When you color a mandala, you color tiny bits of it at a time. You don't usually worry about the final picture. You pick a color and start coloring little bits of the design. No matter which colors you choose, it will usually turn out beautiful. Sometimes people choose similar colors. Sometimes people choose colors that don't seem to go together at all. But the finished mandala is usually wonderful because you don't focus on the outcome as you color.

Another reminder of circles comes from my favorite show and character: Morgan Jones quoting Eastman on Tbe Walking Dead. It's all a circle and everything gets a return. I don't do Aikido, but I love yoga. I like wearing my KBuddah wrist bands to yoga. They are circles. I will try to use them as a reminder to detach. To be present.

The yoga teacher that I had yesterday was my yoga teacher today for 2 classes. I've had her for 3 styles of yoga now: sculpt, hatha, and restorative. She is my favorite yoga teacher since Jenny from Lifetime. I have liked most of my yoga teachers, but this teacher has made yoga really fun!

That's another reminder of the mandala. It's just fun. When you are present on the mat it's fun. If you fall, you fall. It's better to fall and try something than to not try it. I love trying crow any time they give you a chance. I enjoy balancing for even a split second. We tried rolling up to a flat footed squat. I tried 5 or 6 times and I never got there. But I tried it and it was fun.

She is like Khris. She has challenged me more and I've pushed more in really subtle ways and seen really interesting improvements from specific cues and adjustments. And she has been really compassionate and helped me soften and care for myself.

I understand the zen garden more now. I gave Khris some kind of water painting chalkboard thing once. I understand that concept more now, too. It's an exercise in detachment. I always understood the meditative idea of the creating part, but I like the idea of the impermanence part.

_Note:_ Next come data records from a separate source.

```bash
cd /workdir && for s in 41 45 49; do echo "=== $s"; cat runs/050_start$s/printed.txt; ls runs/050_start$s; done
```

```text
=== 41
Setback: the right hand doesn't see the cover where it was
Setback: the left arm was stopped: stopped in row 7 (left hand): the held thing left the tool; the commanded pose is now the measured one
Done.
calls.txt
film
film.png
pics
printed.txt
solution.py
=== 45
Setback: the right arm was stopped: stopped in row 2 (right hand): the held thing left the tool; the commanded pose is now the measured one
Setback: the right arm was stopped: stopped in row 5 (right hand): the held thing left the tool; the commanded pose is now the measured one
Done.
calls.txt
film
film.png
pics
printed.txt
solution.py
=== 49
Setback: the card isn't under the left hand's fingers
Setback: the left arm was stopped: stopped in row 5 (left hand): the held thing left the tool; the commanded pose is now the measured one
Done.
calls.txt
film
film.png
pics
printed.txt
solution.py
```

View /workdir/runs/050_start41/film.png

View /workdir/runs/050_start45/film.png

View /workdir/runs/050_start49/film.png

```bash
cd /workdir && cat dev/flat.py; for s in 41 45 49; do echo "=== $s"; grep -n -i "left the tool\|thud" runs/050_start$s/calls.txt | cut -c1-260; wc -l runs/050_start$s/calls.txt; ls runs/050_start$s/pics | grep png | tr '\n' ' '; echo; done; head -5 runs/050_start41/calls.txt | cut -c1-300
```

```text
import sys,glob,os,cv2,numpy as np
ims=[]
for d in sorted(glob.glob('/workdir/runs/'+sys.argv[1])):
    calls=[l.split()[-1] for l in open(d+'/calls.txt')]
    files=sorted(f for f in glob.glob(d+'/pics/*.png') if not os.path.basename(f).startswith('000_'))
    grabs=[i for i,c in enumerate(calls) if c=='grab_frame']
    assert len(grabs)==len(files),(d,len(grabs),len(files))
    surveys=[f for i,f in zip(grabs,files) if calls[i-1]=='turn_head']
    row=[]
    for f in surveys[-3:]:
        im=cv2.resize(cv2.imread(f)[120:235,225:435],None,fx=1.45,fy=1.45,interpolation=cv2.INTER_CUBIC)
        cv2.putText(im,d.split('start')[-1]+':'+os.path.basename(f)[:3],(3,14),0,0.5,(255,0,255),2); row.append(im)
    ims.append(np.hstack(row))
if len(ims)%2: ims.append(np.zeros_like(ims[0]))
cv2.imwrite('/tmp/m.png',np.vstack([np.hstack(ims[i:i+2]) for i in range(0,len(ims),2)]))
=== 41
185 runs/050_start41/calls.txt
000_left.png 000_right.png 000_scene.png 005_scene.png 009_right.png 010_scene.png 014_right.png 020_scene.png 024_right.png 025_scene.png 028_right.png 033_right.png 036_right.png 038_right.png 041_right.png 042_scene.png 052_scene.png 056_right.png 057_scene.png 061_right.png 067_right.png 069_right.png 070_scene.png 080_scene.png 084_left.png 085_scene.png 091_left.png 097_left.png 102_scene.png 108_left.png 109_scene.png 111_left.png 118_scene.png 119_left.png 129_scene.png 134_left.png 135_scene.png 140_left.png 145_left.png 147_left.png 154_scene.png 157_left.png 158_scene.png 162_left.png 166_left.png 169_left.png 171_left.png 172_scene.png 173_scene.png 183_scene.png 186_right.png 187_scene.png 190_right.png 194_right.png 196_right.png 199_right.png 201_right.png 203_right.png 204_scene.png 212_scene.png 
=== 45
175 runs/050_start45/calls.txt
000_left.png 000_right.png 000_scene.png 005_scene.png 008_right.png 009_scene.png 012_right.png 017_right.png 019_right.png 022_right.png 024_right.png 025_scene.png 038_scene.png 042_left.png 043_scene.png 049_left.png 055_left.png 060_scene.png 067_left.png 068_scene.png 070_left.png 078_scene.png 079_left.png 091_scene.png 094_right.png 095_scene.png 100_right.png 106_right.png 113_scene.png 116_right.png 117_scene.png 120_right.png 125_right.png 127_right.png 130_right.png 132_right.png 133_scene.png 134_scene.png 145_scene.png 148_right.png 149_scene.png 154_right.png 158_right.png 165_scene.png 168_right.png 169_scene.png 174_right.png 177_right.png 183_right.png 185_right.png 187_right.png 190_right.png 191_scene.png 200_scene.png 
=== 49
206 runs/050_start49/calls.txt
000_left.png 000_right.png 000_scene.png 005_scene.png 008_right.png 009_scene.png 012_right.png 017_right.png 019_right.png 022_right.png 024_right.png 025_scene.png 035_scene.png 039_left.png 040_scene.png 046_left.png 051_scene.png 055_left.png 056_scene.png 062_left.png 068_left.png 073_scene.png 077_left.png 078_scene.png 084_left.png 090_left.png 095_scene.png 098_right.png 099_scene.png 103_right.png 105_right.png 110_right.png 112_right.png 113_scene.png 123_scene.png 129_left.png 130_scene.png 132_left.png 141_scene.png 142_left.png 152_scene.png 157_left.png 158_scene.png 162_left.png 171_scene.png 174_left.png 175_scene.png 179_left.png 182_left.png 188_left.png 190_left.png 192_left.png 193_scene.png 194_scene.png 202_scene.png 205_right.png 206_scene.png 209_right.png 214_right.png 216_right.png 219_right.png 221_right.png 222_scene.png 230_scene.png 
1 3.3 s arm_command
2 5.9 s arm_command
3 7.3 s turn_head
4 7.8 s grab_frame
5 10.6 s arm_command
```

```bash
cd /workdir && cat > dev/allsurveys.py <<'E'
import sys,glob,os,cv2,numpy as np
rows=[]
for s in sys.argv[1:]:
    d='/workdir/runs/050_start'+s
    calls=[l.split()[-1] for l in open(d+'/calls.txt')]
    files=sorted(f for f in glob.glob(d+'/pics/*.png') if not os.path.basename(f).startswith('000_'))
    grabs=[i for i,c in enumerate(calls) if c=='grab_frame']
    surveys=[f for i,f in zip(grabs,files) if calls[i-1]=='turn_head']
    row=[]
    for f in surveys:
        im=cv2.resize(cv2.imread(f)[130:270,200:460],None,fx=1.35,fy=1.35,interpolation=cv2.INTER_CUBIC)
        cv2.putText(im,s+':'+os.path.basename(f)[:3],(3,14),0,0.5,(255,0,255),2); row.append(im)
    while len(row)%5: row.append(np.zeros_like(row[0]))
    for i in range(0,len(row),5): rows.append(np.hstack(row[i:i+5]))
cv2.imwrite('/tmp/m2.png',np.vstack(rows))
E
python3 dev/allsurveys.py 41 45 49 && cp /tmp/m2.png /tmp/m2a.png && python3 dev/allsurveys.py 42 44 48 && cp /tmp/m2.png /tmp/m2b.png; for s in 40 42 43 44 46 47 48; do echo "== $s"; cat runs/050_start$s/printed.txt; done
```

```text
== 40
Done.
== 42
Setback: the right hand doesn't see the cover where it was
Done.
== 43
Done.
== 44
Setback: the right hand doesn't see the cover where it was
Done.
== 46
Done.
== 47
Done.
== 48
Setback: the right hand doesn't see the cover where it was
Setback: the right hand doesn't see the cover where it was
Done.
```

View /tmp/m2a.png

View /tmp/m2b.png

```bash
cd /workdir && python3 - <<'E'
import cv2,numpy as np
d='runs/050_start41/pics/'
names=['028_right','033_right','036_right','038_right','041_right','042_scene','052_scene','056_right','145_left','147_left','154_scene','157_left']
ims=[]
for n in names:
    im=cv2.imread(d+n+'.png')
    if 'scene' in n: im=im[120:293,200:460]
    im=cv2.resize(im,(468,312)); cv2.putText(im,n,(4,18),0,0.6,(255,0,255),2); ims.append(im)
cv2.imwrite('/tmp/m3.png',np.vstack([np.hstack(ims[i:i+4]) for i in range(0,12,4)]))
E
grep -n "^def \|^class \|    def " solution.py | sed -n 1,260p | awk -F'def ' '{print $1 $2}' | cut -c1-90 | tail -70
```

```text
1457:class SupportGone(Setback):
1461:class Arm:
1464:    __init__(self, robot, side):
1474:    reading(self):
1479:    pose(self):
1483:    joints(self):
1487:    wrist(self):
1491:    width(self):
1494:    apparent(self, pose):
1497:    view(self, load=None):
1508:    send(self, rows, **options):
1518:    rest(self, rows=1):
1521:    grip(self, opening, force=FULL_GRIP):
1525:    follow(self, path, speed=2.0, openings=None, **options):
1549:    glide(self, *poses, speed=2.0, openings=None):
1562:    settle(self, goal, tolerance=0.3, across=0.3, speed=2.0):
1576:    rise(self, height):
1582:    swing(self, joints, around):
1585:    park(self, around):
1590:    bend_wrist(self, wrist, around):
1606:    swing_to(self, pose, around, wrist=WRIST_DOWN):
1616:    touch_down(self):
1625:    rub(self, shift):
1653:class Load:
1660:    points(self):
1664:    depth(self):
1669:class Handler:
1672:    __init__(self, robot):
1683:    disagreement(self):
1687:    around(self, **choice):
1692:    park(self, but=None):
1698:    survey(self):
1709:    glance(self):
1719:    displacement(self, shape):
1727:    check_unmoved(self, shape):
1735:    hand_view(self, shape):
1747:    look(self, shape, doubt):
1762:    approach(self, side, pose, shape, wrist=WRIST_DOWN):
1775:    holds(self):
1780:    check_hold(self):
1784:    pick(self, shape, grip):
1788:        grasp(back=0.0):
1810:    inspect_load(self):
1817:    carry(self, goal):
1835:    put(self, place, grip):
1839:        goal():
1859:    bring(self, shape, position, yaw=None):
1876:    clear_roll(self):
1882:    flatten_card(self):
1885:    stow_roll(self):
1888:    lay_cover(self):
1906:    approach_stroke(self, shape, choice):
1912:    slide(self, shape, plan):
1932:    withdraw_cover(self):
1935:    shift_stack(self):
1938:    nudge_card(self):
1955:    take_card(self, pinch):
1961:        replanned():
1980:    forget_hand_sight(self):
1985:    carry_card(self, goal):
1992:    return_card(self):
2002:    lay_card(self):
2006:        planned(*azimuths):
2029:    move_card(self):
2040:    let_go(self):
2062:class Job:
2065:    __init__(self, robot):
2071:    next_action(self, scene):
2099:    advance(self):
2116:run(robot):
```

You can't get attached to whatever you create because it won't last. The sand will be raked away or the water will evaporate. You have to enjoy it while it lasts. It also allows you to feel freer to experiment and explore your creativity rather than get so paralyzed by fear of how it will turn out. Knowing that it's not meant to be something that needs to be saved forever gives you more space. More freedom. Permission to make mistakes.

I might have to get myself a mandala coloring book.